For patients with standard-risk medulloblastoma in the present series, no significant difference in spinal or brain relapse was observed between the patients treated with 36 Gy to the craniospinal area and those treated with lower doses of radiotherapy and concomitant chemotherapy. In this favorable group, only 3 patients experienced spinal relapse with 36 Gy, and 2 with 30 Gy. Several studies showed a decline in IQ in children of different ages who received craniospinal radiation. A study purposed to evaluate the impact of therapy on neurocognitive outcome in children treated for CNS malignancies showed a significant difference in IQ decline between children treated by craniospinal radiation and children treated without radiation (p = 0.005). In this study, decline of IQ in patients receiving cranial dose of ≥33 Gy was greater than in those receiving ≤24 Gy. Although IQ evaluation was impossible in the current retrospective study because of lack of data, these results suggest the neurocognitive impact in decreasing the craniospinal radiation dose in adult patients. Similar to the pediatric series, it seems possible to reduce the craniospinal dose in the favorable group of adult patients receiving chemotherapy by maintaining at least 50 Gy to the posterior fossa. However, the several limitations to this include the lack of quality control of dosimetry. This series is a retrospective study, and no quality control of treatment planning was performed, although several trials have suggested that the quality of radiation impacts outcome. In a series published by Carrie, the number of major deviations in radiotherapy treatment correlated strongly with the risk of tumor relapse (67% 3-year relapse rate in the patient group with two major deviations, 78% in those with three major deviations). Treatment planning should be reviewed by a panel of experts to decrease the target deviations. Quality control would improve survival to an extent equivalent to that attributed to adjuvant chemotherapy.

Conclusion

Medulloblastoma is a malignant neuroectodermal tumor uncommon in adults. We present the largest multicenter series of adult medulloblastomas, from 253 patients aged >18 years. The median overall survival at 5 and 10 years was comparable to survival reported in children (72% and 55%). Prognostic factors identified in this multicenter series were all similar to prognostic factors observed in childhood. As in pediatric series, the posterior fossa remains the major site of relapse. In patients with tumors at standard risk for recurrence, results suggested that treatment should consist of either lower-dose irradiation to the craniospinal area with at least 50 Gy to the posterior fossa plus chemotherapy, or hyperfractionated radiation without chemotherapy.
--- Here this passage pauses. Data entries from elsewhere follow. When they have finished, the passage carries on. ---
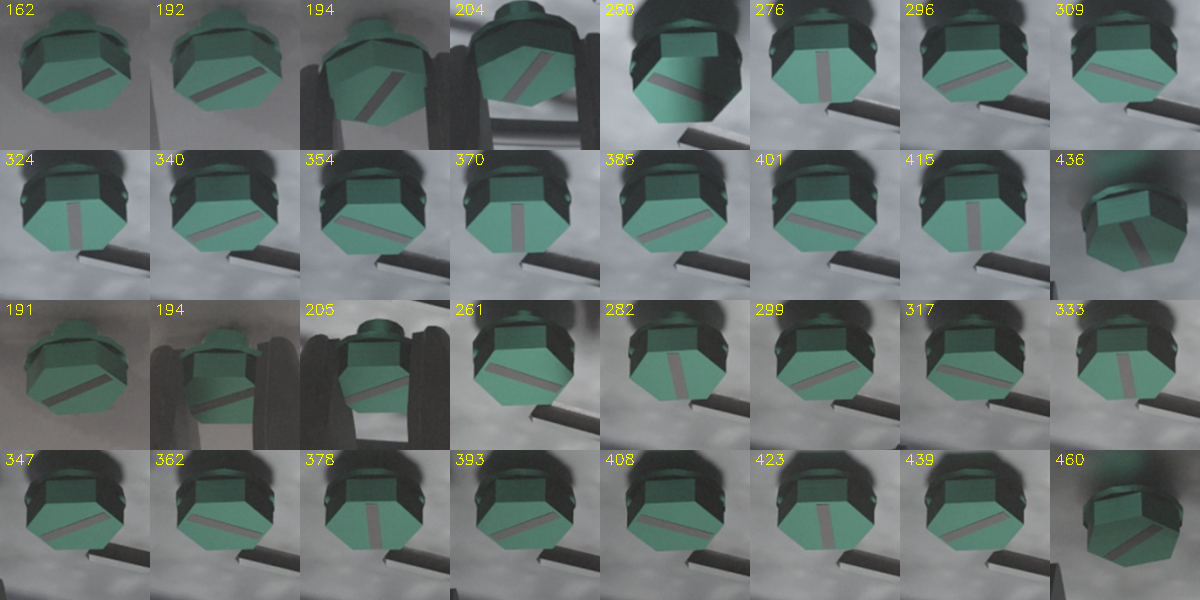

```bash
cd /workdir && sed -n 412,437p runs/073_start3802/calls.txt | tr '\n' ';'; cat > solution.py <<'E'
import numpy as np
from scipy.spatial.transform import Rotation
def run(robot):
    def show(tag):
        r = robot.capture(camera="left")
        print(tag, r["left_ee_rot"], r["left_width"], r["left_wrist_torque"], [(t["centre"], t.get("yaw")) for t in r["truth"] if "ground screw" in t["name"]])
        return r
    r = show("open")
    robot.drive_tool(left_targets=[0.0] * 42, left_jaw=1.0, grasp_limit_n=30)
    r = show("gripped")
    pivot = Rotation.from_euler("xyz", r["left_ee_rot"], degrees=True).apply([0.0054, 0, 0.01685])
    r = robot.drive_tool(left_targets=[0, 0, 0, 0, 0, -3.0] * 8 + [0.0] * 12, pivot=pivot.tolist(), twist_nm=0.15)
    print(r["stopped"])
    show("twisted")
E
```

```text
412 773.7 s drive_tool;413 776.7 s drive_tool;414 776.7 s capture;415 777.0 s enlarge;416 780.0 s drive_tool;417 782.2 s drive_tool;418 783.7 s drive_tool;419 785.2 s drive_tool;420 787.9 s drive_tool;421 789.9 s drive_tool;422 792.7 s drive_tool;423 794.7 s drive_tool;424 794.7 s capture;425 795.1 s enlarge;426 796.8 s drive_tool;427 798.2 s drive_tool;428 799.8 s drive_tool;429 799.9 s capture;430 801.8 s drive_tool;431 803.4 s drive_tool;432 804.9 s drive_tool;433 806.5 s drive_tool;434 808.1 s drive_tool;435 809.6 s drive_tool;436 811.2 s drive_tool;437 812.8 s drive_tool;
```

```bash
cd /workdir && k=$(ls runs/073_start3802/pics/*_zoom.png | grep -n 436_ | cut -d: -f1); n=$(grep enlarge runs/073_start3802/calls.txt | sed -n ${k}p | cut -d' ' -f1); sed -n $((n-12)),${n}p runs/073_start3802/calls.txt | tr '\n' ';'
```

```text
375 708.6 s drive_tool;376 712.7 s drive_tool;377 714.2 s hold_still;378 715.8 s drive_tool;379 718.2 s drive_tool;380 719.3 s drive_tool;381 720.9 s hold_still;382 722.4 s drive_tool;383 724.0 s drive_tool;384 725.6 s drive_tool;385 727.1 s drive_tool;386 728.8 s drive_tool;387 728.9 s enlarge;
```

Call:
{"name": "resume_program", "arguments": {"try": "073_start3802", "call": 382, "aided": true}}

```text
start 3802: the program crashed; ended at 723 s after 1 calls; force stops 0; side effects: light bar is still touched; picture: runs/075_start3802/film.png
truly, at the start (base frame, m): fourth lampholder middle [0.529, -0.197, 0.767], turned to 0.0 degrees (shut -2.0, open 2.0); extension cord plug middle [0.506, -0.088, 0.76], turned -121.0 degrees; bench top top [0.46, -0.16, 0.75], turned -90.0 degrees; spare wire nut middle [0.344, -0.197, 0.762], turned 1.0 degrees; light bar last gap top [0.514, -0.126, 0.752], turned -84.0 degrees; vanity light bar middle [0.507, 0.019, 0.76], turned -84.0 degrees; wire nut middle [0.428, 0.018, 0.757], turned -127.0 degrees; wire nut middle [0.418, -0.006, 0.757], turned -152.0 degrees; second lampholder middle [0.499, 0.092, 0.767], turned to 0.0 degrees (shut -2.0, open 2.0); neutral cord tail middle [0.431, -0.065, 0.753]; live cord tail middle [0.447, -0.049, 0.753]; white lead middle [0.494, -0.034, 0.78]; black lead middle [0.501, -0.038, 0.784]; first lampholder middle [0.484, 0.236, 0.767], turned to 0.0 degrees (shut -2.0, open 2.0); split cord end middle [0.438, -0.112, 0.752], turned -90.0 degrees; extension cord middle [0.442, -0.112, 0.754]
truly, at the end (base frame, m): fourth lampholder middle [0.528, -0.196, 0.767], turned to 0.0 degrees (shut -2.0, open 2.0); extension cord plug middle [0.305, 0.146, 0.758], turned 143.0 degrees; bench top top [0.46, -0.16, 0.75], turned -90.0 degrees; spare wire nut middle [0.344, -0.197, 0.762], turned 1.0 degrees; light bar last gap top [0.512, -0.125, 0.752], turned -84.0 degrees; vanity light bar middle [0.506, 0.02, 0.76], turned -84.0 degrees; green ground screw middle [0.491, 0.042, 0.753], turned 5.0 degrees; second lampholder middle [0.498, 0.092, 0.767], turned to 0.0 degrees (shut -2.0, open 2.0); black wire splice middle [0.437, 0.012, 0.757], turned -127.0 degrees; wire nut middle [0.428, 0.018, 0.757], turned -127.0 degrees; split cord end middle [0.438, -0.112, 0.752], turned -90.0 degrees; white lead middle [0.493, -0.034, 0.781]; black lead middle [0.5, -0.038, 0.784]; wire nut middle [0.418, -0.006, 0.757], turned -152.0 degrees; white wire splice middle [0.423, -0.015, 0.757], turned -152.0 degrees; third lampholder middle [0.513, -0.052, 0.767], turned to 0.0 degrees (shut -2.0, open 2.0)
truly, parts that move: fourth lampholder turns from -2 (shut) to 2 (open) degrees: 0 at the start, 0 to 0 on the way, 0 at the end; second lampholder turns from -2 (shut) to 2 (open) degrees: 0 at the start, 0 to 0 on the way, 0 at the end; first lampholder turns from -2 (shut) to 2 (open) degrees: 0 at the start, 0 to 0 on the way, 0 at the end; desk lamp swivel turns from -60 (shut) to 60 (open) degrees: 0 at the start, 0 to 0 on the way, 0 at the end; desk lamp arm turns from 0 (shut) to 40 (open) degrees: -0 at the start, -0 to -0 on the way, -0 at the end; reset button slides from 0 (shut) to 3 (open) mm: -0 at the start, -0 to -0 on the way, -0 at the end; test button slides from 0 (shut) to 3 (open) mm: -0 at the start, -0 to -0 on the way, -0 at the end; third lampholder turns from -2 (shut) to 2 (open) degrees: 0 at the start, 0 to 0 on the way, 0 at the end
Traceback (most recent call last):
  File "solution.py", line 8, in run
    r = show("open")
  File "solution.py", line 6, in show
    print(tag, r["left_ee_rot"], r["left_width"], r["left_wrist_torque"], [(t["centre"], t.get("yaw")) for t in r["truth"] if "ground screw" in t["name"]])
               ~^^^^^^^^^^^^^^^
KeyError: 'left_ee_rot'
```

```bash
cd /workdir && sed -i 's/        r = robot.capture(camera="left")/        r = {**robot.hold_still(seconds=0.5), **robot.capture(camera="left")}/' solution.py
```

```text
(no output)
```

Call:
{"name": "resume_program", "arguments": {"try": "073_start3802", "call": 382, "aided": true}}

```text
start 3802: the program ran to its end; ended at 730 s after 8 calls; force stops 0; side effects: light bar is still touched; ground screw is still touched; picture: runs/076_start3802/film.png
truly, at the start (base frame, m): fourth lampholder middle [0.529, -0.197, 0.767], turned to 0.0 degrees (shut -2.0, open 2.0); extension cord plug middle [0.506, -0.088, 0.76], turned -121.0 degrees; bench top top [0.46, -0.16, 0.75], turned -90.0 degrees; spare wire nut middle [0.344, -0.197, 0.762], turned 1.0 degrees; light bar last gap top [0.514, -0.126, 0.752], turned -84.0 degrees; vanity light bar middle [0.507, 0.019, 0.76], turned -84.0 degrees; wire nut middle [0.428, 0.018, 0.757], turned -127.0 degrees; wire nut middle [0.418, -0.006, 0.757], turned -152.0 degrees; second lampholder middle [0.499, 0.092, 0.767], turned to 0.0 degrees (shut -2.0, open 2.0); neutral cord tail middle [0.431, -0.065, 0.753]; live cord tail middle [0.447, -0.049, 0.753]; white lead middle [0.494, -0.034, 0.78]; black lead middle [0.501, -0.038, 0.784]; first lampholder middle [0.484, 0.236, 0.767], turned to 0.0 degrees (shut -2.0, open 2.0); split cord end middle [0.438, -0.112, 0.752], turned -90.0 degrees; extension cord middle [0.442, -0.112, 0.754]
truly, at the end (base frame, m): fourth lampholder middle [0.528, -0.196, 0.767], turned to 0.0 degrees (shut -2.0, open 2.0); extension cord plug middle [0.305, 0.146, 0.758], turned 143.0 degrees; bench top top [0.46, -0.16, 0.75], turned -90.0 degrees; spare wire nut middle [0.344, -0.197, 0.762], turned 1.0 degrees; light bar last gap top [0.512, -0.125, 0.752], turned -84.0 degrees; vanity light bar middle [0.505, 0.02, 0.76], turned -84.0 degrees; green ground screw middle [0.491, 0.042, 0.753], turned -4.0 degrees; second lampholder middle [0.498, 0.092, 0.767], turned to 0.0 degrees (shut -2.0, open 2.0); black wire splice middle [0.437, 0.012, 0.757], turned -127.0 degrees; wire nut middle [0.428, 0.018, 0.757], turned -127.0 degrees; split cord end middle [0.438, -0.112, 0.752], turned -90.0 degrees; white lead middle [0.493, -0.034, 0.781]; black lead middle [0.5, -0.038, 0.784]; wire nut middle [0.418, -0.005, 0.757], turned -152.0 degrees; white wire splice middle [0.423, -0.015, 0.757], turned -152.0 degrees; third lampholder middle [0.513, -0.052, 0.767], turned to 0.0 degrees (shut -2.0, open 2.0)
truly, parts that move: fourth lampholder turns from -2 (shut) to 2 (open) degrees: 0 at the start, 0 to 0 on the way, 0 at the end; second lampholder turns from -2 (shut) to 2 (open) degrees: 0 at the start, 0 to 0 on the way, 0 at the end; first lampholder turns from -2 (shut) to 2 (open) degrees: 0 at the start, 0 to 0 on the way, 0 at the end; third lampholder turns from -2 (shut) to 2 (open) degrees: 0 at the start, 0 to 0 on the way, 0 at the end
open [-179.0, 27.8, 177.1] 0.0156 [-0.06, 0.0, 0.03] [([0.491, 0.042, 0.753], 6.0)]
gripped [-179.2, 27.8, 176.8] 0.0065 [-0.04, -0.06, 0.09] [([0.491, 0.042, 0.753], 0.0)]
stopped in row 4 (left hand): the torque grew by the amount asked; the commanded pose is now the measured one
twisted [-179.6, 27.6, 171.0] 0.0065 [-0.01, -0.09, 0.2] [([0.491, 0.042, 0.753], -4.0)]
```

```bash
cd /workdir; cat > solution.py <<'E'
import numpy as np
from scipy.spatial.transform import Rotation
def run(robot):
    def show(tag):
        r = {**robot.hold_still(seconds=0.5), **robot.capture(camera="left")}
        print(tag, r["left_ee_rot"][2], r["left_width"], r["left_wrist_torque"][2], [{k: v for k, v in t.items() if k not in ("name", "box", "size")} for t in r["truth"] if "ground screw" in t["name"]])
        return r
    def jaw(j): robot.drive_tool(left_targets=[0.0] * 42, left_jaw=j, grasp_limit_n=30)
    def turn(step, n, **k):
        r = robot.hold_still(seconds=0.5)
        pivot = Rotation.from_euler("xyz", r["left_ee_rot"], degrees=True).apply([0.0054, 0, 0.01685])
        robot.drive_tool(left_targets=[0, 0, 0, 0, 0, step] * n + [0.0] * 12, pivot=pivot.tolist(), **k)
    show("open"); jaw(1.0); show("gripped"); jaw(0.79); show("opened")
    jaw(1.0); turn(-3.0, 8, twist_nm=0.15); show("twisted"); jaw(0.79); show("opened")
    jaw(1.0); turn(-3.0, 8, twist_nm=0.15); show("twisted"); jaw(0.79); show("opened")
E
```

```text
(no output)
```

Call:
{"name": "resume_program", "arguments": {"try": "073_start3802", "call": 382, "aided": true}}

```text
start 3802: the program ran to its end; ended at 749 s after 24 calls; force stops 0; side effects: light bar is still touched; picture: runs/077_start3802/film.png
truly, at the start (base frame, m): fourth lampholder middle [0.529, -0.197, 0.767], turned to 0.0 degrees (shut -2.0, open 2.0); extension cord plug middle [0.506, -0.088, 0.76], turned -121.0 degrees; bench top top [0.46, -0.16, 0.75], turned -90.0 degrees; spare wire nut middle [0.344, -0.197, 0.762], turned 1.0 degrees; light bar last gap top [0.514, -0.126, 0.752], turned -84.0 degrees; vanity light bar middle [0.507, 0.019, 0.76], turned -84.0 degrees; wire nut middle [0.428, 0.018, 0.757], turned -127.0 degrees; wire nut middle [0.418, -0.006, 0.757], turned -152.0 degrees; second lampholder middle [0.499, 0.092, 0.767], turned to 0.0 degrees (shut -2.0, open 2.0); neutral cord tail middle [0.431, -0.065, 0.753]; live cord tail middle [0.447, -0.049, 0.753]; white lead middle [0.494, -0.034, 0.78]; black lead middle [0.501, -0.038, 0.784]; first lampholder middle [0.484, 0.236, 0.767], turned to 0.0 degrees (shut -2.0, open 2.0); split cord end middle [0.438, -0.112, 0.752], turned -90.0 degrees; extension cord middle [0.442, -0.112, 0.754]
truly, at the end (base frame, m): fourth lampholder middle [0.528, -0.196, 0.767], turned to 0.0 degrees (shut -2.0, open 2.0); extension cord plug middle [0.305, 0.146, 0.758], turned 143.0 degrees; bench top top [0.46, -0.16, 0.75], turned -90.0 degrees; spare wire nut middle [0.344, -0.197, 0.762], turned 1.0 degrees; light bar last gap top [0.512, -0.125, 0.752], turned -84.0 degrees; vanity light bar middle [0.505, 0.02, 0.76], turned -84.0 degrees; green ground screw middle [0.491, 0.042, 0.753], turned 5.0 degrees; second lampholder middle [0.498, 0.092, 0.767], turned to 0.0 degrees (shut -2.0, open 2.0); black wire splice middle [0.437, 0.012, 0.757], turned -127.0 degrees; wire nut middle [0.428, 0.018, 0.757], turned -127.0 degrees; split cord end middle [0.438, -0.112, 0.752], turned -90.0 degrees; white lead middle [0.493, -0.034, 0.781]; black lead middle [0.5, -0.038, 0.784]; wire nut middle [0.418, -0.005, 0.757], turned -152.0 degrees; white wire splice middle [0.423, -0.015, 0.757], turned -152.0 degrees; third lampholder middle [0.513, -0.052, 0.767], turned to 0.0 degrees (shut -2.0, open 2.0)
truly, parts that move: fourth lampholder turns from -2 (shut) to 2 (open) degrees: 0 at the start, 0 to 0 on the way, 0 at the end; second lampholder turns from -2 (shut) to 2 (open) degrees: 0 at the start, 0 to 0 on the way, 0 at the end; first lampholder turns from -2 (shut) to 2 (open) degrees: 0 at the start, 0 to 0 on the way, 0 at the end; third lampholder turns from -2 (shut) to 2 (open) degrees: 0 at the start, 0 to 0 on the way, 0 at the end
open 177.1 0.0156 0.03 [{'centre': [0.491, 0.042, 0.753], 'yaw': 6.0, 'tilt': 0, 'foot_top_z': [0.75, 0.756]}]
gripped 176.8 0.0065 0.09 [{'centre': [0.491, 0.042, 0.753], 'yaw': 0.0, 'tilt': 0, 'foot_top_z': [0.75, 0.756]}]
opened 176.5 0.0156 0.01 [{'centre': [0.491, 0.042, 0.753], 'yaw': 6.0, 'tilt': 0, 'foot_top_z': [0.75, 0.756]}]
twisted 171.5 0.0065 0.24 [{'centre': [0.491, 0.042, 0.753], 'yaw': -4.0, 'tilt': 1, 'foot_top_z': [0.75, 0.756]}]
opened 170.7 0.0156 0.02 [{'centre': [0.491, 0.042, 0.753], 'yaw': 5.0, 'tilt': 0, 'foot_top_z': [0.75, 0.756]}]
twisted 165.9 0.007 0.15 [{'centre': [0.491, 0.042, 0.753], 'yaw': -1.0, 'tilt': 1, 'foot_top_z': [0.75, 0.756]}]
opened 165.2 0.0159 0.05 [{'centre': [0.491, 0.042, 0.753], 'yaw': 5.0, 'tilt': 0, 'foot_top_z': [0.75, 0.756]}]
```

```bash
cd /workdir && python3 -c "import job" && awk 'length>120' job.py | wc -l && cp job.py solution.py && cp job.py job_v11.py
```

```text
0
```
Only a large, randomized study could ensure the role of chemotherapy, but because of the rarity of this disease, the results would remain uncertain. Moreover, the use of different techniques of irradiation, such as a hyperfractionated regimen, and the development of quality control should improve survival to an extent equivalent to that attributed to adjuvant chemotherapy. The irradiation techniques need strict control and should only be performed by centers that treat pediatric patients. As in pediatric trials, radiation treatment planning should be reviewed by a panel of consultant radiation oncologists to decrease the target deviations before the beginning of treatment.